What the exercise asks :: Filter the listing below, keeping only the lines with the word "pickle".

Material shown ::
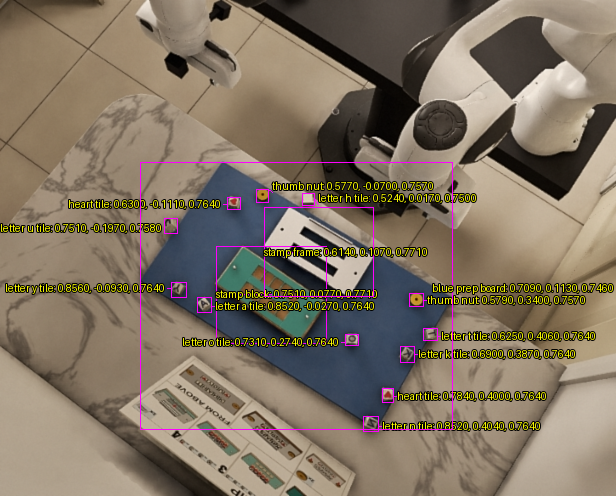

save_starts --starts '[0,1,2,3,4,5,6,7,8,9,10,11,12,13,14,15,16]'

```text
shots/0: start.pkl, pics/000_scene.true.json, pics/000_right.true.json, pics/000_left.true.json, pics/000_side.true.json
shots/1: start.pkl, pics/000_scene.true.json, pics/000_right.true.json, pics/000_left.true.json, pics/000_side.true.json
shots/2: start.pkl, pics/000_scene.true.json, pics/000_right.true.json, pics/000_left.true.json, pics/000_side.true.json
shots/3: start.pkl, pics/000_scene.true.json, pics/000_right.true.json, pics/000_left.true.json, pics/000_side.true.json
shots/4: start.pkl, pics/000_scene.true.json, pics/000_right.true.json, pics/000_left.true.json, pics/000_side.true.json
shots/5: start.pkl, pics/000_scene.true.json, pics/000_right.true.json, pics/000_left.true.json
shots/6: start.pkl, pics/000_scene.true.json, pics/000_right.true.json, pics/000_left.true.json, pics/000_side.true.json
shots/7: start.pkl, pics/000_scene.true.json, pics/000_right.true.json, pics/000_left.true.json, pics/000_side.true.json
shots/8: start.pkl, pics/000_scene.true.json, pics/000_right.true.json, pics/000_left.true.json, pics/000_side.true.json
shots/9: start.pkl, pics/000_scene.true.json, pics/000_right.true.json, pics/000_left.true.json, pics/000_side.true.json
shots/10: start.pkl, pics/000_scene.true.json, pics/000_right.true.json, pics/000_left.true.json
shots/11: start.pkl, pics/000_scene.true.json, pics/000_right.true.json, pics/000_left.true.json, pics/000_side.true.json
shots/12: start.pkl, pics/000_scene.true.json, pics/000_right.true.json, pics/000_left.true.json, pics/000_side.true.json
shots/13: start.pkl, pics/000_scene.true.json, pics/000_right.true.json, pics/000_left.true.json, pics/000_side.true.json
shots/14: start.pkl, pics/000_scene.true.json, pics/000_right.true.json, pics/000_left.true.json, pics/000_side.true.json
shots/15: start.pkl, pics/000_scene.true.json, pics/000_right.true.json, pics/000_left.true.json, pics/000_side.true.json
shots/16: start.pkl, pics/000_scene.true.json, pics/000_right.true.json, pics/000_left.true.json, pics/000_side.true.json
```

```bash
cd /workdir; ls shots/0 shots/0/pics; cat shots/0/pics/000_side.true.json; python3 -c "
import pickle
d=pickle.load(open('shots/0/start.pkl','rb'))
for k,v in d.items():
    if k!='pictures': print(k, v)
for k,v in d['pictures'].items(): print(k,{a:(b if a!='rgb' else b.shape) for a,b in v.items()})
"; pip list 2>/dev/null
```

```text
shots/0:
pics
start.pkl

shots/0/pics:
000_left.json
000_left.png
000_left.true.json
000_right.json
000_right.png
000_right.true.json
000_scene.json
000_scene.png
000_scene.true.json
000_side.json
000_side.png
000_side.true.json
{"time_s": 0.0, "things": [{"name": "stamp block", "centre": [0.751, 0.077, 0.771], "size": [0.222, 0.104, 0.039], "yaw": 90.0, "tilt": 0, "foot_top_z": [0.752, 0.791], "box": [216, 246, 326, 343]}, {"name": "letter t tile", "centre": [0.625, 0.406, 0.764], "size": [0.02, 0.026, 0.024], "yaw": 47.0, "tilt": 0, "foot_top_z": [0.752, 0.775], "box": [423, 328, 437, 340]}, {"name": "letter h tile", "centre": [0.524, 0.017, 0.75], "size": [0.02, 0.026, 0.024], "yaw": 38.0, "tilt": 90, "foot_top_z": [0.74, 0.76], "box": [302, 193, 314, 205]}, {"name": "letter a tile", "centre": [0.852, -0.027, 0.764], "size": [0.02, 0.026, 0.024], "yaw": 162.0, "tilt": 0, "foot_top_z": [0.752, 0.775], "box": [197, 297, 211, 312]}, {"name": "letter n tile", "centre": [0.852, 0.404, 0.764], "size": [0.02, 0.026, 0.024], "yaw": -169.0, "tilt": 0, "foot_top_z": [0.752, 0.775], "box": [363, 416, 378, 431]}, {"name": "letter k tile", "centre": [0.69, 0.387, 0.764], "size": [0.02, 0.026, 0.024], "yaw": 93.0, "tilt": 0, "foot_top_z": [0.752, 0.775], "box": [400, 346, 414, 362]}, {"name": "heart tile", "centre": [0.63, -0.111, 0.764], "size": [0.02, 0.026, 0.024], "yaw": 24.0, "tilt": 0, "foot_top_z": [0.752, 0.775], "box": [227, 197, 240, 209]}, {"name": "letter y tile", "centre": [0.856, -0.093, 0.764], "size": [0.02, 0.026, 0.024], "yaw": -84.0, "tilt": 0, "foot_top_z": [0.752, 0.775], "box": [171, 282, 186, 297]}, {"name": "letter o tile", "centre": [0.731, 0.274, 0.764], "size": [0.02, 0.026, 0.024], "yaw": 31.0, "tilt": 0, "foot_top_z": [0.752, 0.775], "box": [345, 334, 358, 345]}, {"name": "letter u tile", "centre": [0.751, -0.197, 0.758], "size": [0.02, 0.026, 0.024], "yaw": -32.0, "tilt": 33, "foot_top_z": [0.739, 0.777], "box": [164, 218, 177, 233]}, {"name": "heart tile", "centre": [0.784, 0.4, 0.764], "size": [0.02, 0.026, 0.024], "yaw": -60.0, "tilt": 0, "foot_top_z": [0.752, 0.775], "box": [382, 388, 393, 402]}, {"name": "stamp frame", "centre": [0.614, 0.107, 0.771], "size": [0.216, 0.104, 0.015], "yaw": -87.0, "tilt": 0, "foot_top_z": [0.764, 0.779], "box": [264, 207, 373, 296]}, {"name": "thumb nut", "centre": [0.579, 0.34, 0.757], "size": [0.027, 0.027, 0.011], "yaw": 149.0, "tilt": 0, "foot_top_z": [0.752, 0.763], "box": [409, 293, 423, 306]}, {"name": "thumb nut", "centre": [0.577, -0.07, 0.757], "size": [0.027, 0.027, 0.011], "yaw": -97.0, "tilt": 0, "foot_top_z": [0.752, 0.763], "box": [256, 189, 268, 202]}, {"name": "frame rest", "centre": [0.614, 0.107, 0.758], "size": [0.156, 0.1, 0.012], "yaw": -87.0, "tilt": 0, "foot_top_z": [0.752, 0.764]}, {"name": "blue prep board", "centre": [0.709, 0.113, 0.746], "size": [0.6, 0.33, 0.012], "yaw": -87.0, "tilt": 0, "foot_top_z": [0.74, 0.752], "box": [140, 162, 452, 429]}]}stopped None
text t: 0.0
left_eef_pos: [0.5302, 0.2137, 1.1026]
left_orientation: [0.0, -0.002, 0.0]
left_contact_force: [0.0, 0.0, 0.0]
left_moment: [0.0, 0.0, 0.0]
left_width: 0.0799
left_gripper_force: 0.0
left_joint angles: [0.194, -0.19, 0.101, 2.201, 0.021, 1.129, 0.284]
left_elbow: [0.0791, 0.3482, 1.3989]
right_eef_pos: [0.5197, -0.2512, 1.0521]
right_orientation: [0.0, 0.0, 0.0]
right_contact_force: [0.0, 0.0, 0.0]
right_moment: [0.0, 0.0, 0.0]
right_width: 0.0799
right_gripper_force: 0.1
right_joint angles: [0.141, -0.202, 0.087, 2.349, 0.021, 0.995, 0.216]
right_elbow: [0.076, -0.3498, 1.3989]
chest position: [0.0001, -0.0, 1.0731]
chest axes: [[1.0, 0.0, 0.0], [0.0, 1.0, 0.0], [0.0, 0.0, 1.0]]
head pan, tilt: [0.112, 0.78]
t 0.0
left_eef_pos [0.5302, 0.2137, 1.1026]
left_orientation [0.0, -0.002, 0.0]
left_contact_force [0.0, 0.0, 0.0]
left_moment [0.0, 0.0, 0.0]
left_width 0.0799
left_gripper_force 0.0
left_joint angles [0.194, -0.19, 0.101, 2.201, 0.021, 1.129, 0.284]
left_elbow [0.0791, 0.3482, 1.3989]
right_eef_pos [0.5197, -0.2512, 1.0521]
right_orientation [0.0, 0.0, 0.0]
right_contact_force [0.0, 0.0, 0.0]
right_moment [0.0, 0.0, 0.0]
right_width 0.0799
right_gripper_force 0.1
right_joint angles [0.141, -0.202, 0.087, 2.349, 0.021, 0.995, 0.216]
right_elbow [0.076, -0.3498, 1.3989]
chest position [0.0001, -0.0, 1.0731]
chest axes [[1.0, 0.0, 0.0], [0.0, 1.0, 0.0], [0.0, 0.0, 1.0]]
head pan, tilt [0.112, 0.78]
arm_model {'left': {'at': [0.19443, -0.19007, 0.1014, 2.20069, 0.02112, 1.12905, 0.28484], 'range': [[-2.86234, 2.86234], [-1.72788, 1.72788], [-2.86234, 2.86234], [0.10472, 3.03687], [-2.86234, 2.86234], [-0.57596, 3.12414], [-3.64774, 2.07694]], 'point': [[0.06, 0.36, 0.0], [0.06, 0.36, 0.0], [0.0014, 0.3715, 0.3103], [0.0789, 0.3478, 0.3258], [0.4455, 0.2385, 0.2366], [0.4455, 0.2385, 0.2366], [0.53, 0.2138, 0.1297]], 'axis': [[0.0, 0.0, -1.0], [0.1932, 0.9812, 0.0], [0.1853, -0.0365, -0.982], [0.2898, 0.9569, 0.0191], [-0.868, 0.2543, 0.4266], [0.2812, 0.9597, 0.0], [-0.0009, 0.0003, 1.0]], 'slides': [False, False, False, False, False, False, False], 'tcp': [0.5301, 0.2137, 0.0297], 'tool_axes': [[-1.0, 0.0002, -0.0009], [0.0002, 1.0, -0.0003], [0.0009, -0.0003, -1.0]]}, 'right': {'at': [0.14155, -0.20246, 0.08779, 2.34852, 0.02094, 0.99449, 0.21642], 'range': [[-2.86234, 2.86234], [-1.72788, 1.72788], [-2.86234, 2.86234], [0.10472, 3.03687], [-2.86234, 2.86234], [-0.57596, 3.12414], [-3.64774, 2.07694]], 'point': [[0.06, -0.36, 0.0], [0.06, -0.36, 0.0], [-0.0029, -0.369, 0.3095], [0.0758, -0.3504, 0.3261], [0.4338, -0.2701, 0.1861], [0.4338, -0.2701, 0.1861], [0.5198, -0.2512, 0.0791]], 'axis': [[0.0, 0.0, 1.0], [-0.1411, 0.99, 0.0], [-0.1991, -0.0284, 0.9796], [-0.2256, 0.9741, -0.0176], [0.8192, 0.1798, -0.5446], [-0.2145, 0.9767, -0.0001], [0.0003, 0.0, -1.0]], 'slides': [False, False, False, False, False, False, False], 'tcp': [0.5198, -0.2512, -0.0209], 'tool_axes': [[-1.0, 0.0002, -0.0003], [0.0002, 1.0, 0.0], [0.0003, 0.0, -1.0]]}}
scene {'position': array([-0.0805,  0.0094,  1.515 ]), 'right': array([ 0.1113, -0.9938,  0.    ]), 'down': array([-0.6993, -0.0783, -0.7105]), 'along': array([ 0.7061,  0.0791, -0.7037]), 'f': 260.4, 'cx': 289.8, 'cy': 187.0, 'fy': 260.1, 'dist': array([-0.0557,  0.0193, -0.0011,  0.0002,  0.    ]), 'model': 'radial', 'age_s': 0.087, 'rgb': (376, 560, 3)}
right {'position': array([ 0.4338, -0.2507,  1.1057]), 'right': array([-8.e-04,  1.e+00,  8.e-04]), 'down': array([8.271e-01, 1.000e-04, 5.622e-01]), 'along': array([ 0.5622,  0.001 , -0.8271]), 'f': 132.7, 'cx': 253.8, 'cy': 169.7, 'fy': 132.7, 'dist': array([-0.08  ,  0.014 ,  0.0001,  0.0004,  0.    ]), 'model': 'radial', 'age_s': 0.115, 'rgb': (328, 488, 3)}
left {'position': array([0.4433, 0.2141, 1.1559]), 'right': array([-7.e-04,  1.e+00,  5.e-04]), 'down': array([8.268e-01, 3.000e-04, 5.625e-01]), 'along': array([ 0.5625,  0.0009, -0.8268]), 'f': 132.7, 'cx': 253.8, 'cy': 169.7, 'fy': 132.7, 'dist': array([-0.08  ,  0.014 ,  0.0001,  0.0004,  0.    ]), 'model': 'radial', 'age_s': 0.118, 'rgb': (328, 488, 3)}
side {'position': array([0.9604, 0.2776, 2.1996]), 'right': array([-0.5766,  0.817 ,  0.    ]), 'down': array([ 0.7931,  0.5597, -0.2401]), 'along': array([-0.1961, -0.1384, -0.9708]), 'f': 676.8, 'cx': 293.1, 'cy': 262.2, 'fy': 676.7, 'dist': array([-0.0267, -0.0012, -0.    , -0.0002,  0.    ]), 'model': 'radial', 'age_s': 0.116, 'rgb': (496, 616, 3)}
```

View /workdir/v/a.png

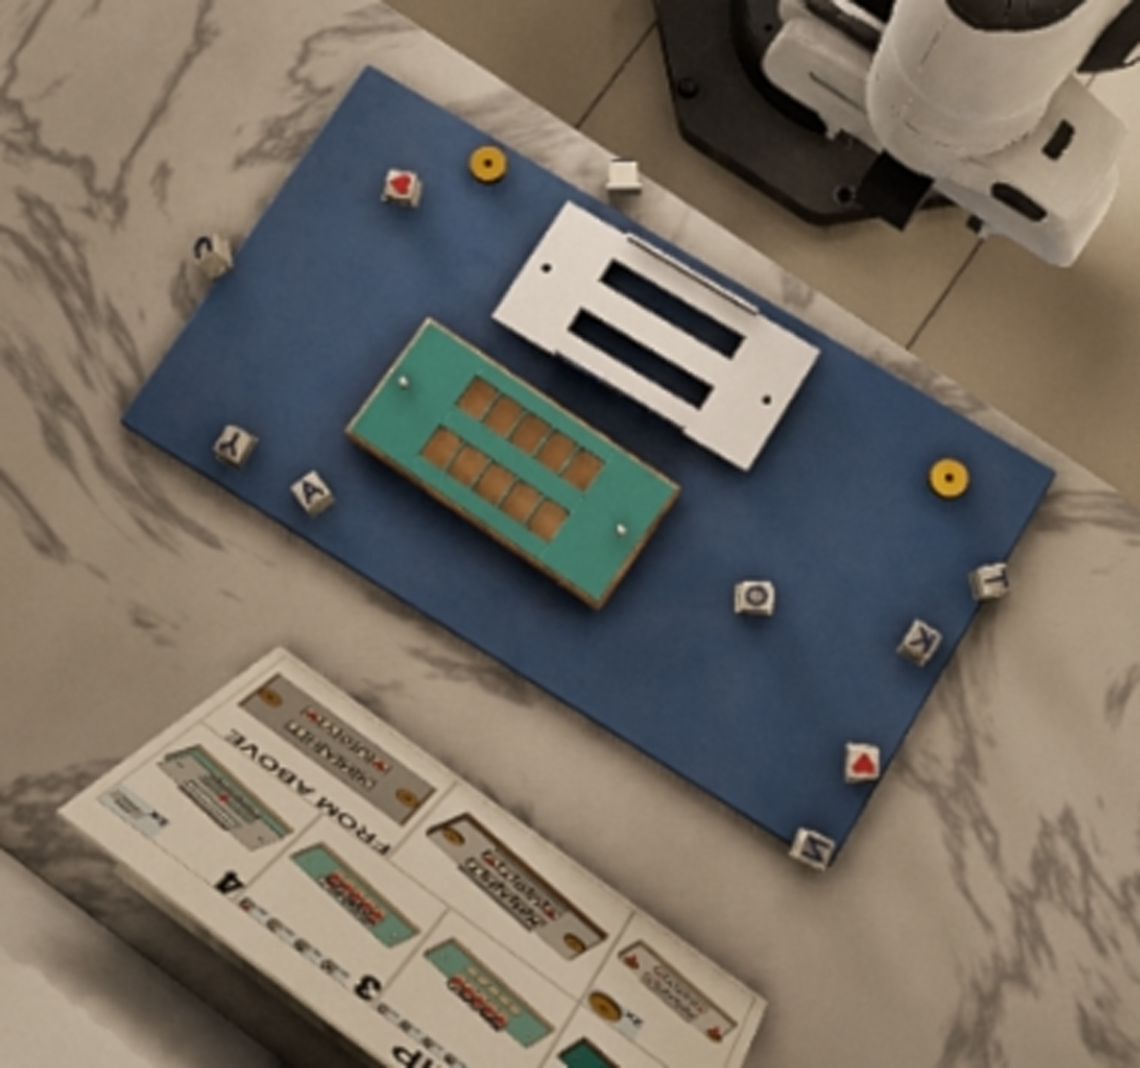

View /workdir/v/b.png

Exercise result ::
import pickle
d=pickle.load(open('shots/0/start.pkl','rb'))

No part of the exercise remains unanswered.